My father came from a large, loving and very Catholic family of 13 children. He was the youngest boy, with three younger sisters. Although their house in West Mifflin was small, their family had enough land for a barn with horses and chickens. My dad told us stories of regularly waking up early to feed and care for the animals before going to school and once getting thrown off a horse as it ran out of the barn.

This childhood instilled in him a strong work ethic and even a love of work amid challenges.

Stephanie sitting outside her home in Carrick.
Stephanie Siler’s father died 10 days after surgery in a Pittsburgh-area hospital. (Photo by Ryan Loew/PublicSource)

My father loved music. He played the piano, guitar, accordion and sang in his church choir until he had to quit due to hand tremors.

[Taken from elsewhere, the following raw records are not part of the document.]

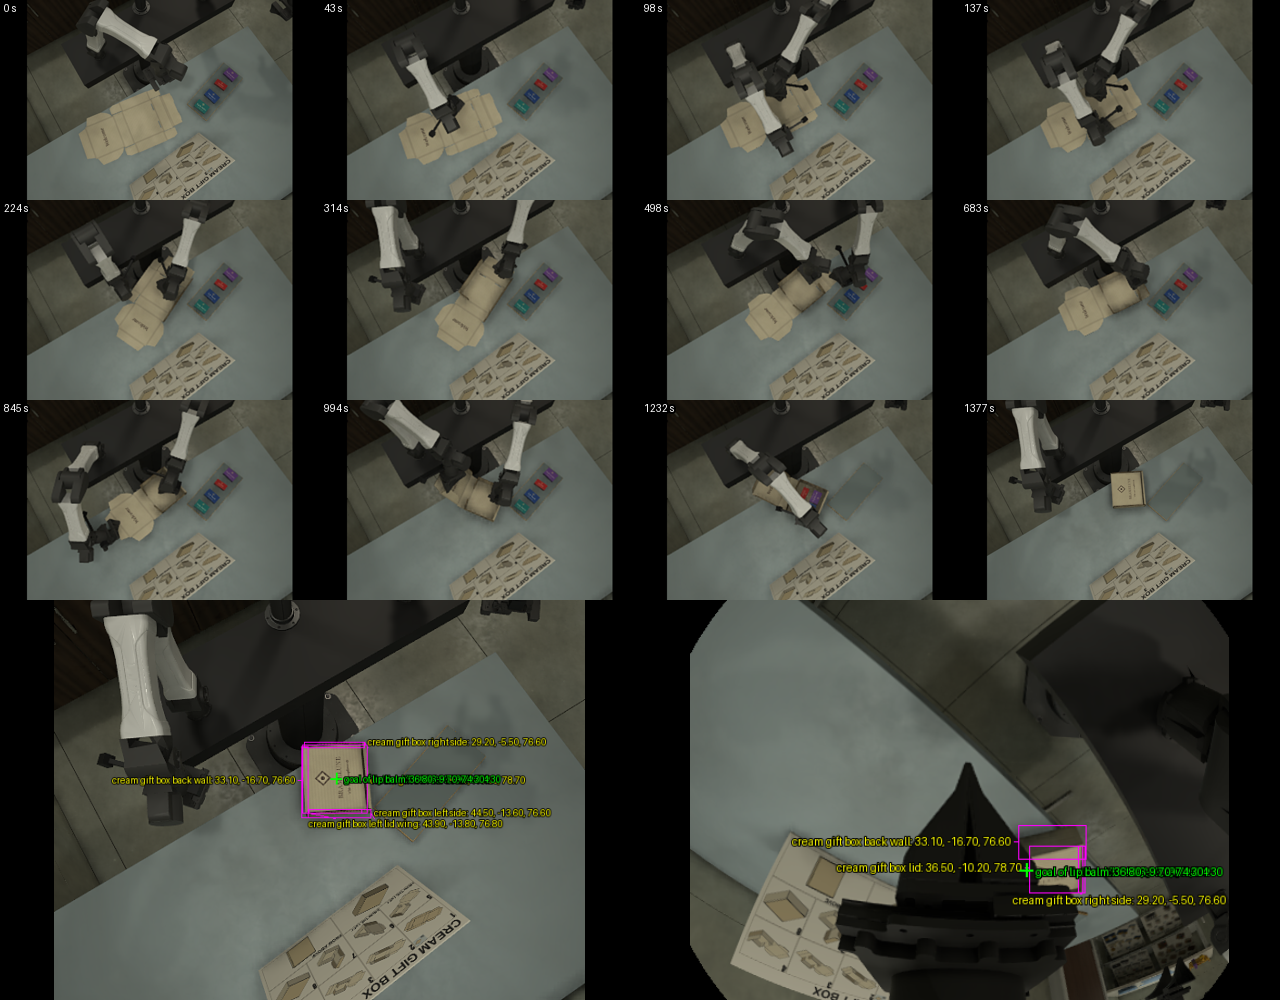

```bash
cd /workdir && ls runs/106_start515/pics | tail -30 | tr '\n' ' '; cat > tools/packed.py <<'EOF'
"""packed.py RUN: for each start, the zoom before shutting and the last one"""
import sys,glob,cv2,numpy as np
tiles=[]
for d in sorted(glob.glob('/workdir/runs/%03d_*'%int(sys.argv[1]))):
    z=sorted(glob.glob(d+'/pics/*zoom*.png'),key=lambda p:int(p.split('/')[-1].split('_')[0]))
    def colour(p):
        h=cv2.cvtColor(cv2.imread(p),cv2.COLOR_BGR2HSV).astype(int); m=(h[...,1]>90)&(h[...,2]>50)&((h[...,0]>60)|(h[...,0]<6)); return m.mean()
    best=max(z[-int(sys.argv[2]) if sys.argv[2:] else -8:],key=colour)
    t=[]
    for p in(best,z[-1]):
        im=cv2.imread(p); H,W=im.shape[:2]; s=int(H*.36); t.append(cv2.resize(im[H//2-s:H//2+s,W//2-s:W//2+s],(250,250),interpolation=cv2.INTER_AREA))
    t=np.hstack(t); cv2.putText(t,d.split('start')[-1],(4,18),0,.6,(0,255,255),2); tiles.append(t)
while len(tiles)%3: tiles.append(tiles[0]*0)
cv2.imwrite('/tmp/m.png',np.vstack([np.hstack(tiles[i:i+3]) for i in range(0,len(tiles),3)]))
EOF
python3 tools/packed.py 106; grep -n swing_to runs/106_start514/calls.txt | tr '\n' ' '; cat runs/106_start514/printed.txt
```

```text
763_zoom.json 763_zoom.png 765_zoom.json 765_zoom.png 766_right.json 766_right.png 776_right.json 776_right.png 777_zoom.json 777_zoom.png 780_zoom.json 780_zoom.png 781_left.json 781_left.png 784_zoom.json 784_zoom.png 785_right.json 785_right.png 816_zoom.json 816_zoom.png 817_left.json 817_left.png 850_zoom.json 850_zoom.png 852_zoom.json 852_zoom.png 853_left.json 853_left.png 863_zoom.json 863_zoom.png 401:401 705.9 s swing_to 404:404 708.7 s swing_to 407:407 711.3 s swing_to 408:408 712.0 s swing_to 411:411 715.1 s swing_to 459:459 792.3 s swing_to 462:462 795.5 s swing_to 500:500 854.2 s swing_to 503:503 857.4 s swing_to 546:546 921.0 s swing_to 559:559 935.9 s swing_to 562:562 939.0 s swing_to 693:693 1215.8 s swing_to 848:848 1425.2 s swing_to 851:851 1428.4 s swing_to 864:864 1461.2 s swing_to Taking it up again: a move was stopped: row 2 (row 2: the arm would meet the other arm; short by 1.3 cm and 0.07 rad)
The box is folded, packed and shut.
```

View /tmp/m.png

He especially loved Rachmaninov’s Prelude in C Sharp Minor, which he never stopped trying to master. I remember him teaching me the dramatic intro, which helped inspire my lifelong love of the piano. He played “hippy” music on the guitar, including Bob Dylan and Peter, Paul and Mary. Despite his short hair, I’ve always considered my dad to be somewhat of a hippy, going his own way, doing his own thing and always questioning authority figures — including, for better or worse, doctors. He seemed to lose some trust in them after my older brother, Paul, passed away from leukemia at 17 in 1986.

Although he highly valued education and was urged by a high school physics teacher to study physics in college, my dad started his own construction company. He ran the company with his brother and employed dozens of relatives. Toward the end of my father’s funeral service, my brother asked everyone who my dad had done work for to raise their hands. Nearly everyone there did. A few days earlier, even though he was in very poor health, my dad had recognized his surgeon as someone whose house he had built decades ago. While he was in the hospital, he pointed outside to a hill with a cul-de-sac and mentioned he had built some of those houses. Of course, he had also done tons of work on my Carrick home, paying for the materials and charging me nothing.

My dad was an honest, decent, good guy. He put others first, making sure that his workers were always paid in full, even when money was short because his clients failed to pay. He never complained about hardships, work-related or otherwise. These included health-related problems from decades of construction work — including hearing loss, hand tremors and various injuries. In retrospect, I believe that his constant baseline state of discomfort may have contributed to his difficulties noticing and acknowledging more serious problems to come, including the cancerous tumor that had been growing in his colon, which eventually weakened his body and left him unable to eat.

Stephanie Siler holds a high school graduation photo of her father.
Stephanie Siler holds a high school graduation photo of her father Patrick Siler, who passed away on May 31. (Photo by Ryan Loew/PublicSource)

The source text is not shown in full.